E esse é o cerne da questão. Durante a maior parte da história de Israel, foi dado como certo que uma objecção clara de um presidente dos EUA é suficiente para fazer um primeiro-ministro israelita mudar de rumo. Um aceno de cabeça de Dwight Eisenhower pôs fim à guerra de Suez em 1956. Um telefonema de Ronald Reagan pôs fim ao bombardeamento israelita do oeste de Beirute em 1982. Em 1991, George HW Bush pressionou um relutante primeiro-ministro do Likud a participar na conferência de paz de Madrid, recusando US$ 10 bilhões em garantias de empréstimos.
Biden tem manifestado repetidamente o seu descontentamento, mas Netanyahu não cede. Está fazendo os EUA parecerem fracos e, especialmente para Biden, isso é mortal. “O subtexto de toda a campanha republicana é que o mundo está fora de controle e Biden não está no comando”, disse-me David Axelrod, ex-conselheiro sênior de Barack Obama, no Unholy. “Esse é basicamente o argumento deles, e eles usam a idade como um substituto para a fraqueza.” Cada vez que Netanyahu parece estar “punindo” Biden, diz Axelrod, isso piora as coisas.
Muitos analistas israelenses sugerem que as aparências enganam. Na opinião deles, Netanyahu está a fazer um grande espectáculo ao zombar de Biden, porque está numa campanha eleitoral não declarada e o desafio a Washington funciona bem com a sua base, mas na realidade ele é muito mais complacente. Nesta leitura, o discurso da Equipa Netanyahu sobre uma operação terrestre em Rafah – onde cerca de 1,5 milhões de palestinianos estão amontoados, a maioria tendo fugido do bombardeamento israelita – é apenas conversa fiada. Sim, o primeiro-ministro israelita gosta de ameaçar uma invasão de Rafah, de exercer pressão sobre o Hamas e de ter moeda de troca com os americanos, mas dificilmente está a agir como um homem empenhado em fazê-lo. Amos Harel, muito respeitado analista de defesa do jornal Haaretz, observa que existem apenas três brigadas e meia IDF actualmente em Gaza, em comparação com 28 no auge das hostilidades. “Netanyahu está em campanha e, pelo menos por enquanto, ‘Rafah’ é apenas um slogan”, disse-me ele.

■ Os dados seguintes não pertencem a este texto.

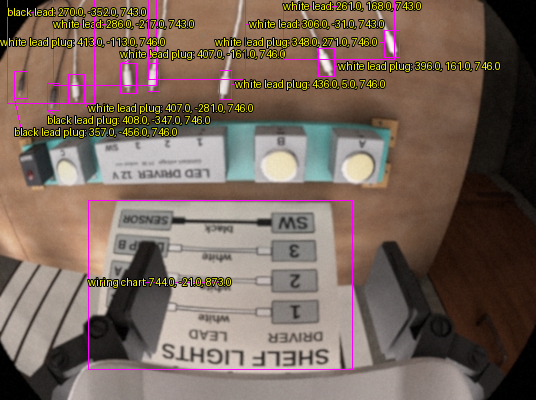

Esperemos que esteja certo e que uma operação Rafah seja mais retórica do que real. Isto não resolve a lentidão de Israel na ajuda, que Netanyahu claramente não tem pressa em acabar, em parte porque os seus parceiros de coligação ultranacionalistas acreditam que enviar alimentos para Gaza equivale a ajudar o inimigo do Hamas.
Isso deixa Biden com duas opções. O seu resultado preferido é um avanço nas conversações no Qatar, que levaria tanto à libertação de alguns dos reféns feitos pelo Hamas em 7 de Outubro como a uma pausa nos combates, permitindo o fluxo de ajuda. apressar o dia do acerto de contas pelo seu papel em ter deixado as comunidades do sul de Israel tão expostas há seis meses ao Hamas – quer esse acerto de contas esteja nas mãos do eleitorado ou de uma comissão de inquérito. Ele prefere ganhar tempo, de preferência até novembro, quando Netanyahu espera dizer adeus a Biden e dar as boas-vindas a Trump.
A alternativa para Biden é mais difícil. No mês passado, ele emitiu um novo protocolo, exigindo que os países que recebem armas dos EUA afirmassem por escrito que cumprem o direito internacional, inclusive em matéria de ajuda humanitária. Se os EUA não certificarem essa declaração, todas as vendas de armas cessarão imediatamente. No caso de Israel, o prazo para certificação é domingo.
Joe Biden não quer ser o homem que deixou de armar Israel, até porque isso deixaria o país vulnerável ao poderoso arsenal do Hezbollah, mesmo do outro lado da fronteira norte com o Líbano. Sua administração está dividida e ele pode considerar isso demais. Mas ele precisa de ver imediatamente uma inundação de alimentos em Gaza. Ele tentou perguntar gentilmente a Netanyahu. Agora ele precisa ficar duro.